The people who live here are in danger from both the Palestinians and the IDF, said Noiman, who said he had been shot at by Palestinians three times as he drove in the West Bank.
When his children see a policeman, “they want to know, is this a good officer or a bad one,” he said.
After two or three nights of warnings, the soldiers sneaked into Mitzpe Yitzhar around 3:30 a.m., he told The Jerusalem Post. Activists who placed burning tires, barbed wire, stones and oil on the road leading to Yitzhar could not stop them.
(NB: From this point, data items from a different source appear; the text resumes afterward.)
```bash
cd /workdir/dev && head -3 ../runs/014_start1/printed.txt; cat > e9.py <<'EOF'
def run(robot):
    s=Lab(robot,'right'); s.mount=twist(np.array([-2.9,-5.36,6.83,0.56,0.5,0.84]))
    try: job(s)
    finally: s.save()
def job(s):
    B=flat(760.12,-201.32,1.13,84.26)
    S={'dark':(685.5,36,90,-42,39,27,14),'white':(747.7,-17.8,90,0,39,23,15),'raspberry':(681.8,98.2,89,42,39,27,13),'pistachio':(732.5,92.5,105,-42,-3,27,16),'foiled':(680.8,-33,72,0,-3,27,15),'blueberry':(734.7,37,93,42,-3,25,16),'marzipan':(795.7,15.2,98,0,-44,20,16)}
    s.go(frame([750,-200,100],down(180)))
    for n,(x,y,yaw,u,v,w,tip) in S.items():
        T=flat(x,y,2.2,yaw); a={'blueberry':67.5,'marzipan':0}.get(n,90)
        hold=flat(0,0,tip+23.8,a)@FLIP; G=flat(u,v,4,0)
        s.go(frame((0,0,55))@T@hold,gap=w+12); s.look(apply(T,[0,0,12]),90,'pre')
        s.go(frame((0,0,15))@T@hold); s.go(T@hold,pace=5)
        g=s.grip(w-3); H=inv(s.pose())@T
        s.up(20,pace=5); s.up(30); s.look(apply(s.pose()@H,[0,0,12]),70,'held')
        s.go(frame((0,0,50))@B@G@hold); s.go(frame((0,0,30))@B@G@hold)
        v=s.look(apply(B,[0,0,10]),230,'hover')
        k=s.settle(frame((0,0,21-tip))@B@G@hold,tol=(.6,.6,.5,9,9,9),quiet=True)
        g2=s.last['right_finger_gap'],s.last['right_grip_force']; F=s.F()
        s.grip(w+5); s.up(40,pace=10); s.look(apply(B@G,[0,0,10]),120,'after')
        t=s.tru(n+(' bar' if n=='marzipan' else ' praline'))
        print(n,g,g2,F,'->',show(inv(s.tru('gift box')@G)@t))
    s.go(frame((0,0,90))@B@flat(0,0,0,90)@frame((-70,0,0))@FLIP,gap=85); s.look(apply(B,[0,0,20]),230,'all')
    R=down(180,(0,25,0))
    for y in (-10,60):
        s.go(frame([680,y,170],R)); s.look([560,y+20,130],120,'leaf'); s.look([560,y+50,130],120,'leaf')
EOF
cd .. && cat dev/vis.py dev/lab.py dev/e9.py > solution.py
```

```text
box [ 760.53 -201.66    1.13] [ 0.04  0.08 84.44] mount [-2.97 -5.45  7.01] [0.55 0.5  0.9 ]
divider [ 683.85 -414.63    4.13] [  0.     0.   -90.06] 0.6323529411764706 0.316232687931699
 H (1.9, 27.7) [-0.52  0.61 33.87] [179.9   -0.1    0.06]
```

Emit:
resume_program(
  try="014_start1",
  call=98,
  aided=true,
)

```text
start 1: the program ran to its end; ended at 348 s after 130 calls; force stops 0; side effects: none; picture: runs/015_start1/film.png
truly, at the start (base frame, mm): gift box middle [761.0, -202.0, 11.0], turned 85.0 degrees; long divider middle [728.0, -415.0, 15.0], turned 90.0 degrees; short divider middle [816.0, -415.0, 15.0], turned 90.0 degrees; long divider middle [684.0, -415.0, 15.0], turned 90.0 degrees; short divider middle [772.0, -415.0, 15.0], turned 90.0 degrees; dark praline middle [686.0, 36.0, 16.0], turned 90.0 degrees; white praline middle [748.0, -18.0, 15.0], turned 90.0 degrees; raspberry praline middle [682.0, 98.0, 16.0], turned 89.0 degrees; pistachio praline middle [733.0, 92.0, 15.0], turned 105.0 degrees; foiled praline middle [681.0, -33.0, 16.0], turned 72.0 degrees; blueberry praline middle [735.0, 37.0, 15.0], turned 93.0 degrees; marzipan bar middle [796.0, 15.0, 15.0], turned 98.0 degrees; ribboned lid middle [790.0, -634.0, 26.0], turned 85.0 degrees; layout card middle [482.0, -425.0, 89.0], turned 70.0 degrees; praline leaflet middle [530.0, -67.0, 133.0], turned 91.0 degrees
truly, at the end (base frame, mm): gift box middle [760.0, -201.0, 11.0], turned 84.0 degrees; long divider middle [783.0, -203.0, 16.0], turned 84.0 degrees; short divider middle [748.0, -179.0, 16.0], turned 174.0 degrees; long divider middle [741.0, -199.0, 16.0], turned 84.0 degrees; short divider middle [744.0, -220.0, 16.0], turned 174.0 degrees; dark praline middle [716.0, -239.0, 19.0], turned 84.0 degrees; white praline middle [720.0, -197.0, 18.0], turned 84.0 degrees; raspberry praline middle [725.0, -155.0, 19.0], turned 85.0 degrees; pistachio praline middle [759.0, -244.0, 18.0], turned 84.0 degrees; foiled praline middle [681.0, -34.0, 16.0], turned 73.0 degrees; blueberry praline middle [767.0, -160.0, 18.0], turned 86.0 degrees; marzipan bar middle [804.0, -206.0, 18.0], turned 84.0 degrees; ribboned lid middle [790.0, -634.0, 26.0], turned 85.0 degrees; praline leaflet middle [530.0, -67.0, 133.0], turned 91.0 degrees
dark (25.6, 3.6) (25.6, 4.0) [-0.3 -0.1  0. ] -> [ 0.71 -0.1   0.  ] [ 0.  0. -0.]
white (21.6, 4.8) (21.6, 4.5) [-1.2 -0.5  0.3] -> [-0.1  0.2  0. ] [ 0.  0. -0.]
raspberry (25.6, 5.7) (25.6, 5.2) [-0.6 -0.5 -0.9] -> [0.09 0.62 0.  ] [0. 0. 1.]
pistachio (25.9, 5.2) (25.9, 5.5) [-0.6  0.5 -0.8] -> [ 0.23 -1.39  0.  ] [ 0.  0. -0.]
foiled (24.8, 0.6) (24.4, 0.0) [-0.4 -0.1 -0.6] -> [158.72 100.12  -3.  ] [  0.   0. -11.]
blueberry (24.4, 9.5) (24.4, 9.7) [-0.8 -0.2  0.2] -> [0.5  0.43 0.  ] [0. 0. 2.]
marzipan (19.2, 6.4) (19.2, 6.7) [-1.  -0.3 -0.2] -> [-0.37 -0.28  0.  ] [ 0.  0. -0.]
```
Settlers learned that the soldiers were coming less than an hour before they surrounded the small caravan.
As Noiman’s daughter, Tiferet, eight, searched through the ruins, he described how the soldiers had sneaked up the hill on foot, through the adjacent Palestinian village.
Noiman had trouble reaching the home set for demolition because soldiers and border policemen kept stopping him. At one point they grabbed him roughly and in another they knocked his glasses off, breaking them.
Noiman said that he now wore a spare pair.
The security forces took almost everything out of the home and then brought cranes at around 5:40 to knock it down, he said.
According to Yitzhar spokesman Avraham Binyamin, the security personnel also destroyed a chicken coop. Roosters and chickens wandered loose through the debris.
“There were no significant confrontations or arrests,” police spokeswoman Tzemah said.
The state had promised the High Court of Justice that it would remove the two structures by the end of December because they are located on land classified by the state as belonging to individual Palestinians. Peace Now had petitioned the court to enforce the law in this matter.
The state, however, did not move against the other five homes at the outpost because, it said, they were on state land.
But Binyamin took issue with this. That land had simply not completed the classification process, he said.
“What is happening here is about politics and not law,” the Yitzhar spokesman said. All that is required to legalize the homes is the signature of the Defense Ministry, he said.
Palestinians in the surrounding villages build illegally, while the IDF selectively enforces the building code against Jews, he complained.
Binyamin noted that in the hours following the demolition, the residents had collected donations from Israel and abroad that would allow them to rebuild the home.
“We will build a second home there as well,” he said.
In Burka, Palestinians told the Post they felt they were under siege from both the IDF and the settlers.
Sayel Kanan, a Palestinian-American, said the mosque had been built seven years ago with money raised mainly from Palestinians living in the United States.
In a room that smelled of smoke and kerosene, he pointed out holes in the blackened carpet. A number of prayer books were also destroyed, he said.
Fuad Barkat said villagers first noticed the blaze when they came to pray at around 5:15 a.m.
“We put it out and prayed outside,” he said.
His brother, Zaki, the mosque’s imam, said this had not been the first time the village was attacked by Jewish extremists.
“It is very important to stop such attacks,” which have angered the village residents and could inspire them to acts of retribution, he said.
“People cannot be patient for ever,” he said.
Village council member Ahmed Moten blamed the government and IDF, which, he said, had done nothing to stop such acts of “terrorism.”
“We are sure the government is supporting these attacks,” he said.
It is as if Israel has declared war on the Palestinians, Moten said.
“Children are afraid to sleep at night,” Kanan said. The village’s olive trees have been chopped down by settlers in the past, he said.
His home was also attacked, Kanan said, and two cars were torched.
He showed the Post how vandals had sprayed-painted large red Hebrew letters on the walls of his home that said, “Vengeance on Arabs.” They also drew a red Star of David.